Peromyscus maniculatus (Deer Mouse)
Photograph courtesy of Sevilleta Long-Term
Ecological Research Project, University of New Mexico


For more information about HPS, visit the Centers for Disease Control web site: http://www.cdc.gov/ncidod/diseases/hanta/hps/noframes/generalinfoindex.htm or contact the Office of Environment, Health & Safety at 642-3073.
 
Gee, you scared the hell out of me Thatch Ear!!!
I hope my Marantz 8B wasn't infested by mice.
I didn't wear any protective gear while restoring it!
 
Well, the nice thing, is that by dousing the unit with ammonia (Windex) or alcohol before scrubbing it, you're probably "disinfecting" it from this kind to thing pretty well. Probably well enough, in most cases.

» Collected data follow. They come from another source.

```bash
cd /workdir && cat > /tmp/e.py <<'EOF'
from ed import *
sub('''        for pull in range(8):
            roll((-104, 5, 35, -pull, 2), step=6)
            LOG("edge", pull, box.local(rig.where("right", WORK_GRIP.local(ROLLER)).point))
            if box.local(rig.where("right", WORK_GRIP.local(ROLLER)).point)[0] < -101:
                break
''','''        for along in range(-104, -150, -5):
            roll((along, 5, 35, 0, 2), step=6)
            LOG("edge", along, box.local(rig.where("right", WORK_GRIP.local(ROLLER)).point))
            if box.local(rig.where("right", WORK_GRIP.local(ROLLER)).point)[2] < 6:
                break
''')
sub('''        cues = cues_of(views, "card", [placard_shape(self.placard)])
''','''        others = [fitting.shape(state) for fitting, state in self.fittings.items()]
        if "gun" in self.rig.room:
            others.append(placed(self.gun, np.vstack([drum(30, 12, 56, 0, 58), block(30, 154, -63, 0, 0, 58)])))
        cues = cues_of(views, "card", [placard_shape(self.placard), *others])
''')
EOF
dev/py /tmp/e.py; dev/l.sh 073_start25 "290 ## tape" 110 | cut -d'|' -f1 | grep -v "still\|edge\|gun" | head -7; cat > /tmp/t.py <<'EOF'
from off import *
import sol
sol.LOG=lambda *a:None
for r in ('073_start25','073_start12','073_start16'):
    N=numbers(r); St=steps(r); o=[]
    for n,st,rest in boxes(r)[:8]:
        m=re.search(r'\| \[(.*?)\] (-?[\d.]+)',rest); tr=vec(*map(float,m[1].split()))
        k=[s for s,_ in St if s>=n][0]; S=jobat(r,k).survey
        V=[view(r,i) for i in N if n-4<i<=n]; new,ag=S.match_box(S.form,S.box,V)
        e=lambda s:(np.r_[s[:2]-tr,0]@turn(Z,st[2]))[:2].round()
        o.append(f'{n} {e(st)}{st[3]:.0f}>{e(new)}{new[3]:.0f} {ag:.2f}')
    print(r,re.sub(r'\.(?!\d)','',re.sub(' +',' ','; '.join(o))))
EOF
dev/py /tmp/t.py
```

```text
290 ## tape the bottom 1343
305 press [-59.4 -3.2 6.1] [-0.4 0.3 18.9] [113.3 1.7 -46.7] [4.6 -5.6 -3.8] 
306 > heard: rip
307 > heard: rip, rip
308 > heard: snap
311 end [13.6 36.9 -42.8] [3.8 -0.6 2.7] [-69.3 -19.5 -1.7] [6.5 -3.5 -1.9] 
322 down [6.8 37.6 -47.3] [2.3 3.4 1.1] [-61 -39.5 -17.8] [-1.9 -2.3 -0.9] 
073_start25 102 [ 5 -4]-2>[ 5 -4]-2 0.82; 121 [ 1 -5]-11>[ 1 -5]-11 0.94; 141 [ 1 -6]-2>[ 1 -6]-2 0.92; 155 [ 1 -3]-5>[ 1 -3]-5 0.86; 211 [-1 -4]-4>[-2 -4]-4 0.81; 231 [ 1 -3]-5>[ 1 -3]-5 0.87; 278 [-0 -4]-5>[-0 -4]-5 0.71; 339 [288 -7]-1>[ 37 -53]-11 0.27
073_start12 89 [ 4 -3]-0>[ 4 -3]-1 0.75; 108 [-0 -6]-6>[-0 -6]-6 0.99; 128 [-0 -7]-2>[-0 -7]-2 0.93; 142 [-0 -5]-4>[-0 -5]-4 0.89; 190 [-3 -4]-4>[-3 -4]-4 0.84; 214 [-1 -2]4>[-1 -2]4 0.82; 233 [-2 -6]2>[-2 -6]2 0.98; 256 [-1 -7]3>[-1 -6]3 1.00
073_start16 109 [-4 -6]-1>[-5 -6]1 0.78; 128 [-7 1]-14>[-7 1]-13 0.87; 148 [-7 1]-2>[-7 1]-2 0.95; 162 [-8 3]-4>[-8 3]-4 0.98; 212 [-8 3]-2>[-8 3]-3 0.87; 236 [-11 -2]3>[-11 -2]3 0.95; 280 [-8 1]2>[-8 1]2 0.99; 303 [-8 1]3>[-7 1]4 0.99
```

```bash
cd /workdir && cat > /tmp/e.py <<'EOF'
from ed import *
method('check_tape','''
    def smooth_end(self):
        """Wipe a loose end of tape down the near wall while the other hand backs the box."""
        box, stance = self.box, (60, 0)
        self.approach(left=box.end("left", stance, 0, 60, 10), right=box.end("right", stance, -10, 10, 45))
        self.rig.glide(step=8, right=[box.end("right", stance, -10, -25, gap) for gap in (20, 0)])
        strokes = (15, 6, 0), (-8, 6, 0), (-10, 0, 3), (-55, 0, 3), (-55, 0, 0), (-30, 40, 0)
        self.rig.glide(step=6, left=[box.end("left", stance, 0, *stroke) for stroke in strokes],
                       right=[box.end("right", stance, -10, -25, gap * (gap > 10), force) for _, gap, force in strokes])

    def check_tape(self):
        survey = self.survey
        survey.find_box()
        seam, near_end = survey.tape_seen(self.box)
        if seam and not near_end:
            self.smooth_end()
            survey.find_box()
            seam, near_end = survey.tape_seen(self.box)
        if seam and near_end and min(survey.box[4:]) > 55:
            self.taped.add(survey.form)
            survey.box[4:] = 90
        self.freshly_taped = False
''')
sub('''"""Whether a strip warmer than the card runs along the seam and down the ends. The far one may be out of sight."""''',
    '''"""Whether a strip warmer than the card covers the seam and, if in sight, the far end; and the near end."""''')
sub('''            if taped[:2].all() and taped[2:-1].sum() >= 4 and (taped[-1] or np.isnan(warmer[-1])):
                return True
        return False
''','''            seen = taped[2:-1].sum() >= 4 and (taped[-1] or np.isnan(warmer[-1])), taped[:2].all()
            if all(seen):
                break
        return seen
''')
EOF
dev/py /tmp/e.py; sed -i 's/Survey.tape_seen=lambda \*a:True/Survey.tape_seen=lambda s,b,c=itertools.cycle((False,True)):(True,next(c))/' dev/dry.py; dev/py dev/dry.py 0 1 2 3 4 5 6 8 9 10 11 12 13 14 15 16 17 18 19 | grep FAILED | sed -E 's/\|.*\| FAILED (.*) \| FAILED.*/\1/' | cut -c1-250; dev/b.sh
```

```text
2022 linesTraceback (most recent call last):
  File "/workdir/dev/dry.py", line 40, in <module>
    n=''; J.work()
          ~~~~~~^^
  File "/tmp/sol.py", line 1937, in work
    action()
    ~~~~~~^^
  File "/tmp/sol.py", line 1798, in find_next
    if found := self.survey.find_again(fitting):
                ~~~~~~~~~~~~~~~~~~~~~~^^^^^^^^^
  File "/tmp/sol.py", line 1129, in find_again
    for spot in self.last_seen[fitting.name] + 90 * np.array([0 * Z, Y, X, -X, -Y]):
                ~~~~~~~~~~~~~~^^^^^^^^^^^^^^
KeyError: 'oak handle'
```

Sounds like a job for Lysol, anyone?

Regards,
Gordon.
 
I have walked on some pretty nice gear that rodents have got into. It isn't worth the chance, at least not where deer mice are found. I watched a thing on PBS and a healthy man died from sweeping out his cabin in NM.
I am out to scare anyone, just be careful when handling anything that rodents have used for a toilet. I don't want to lose any of my AK buddies over something as simple as not using a dust mask.
Go to the Dollar Store and get masks and gloves to just have around for things like this.
 
There's another neat little nasty you can get fooling around w/mousies: Leptospirosis. I had a friend die from its effects a few years back. He handled a dead rat & that's where they think he got it. Most doctors haven't seen it, & it's frequently mis-diagnosed. -Sandy G.
 
Lately for the faceplate I found out that Tub and Tile cleaner works better than anything else I've tried. Hasn't removed any lettering yet. I've also been trying out some carb cleaner spray to clean pots and the inside, it's only about $1.78 a can and works pretty well. Doesn't leave a residue either. Although maybe a little more toxic to use than some so-called electric cleaner but at nearly $20.00 a can I can just get a fan.
 
If you are going to use automotive produvts you mught want to spray a couple of drops of WD-40 in those pots after you get done with the carborator cleaner. The Gum Out certainly will clean and flush but will also completely strip all the oils from the layer of graphite in the pots and the graphite will quickly rub off leaving you with a useless pot.
 
Yea, I had one that I had to do that with, although I didn't use WD-40 I used contact cleaner with lubricant. It worked quite well after the carb cleaner. One pot I sprayed was so bad just a touch on it caused terrible noise, after the carb cleaner it was just like new.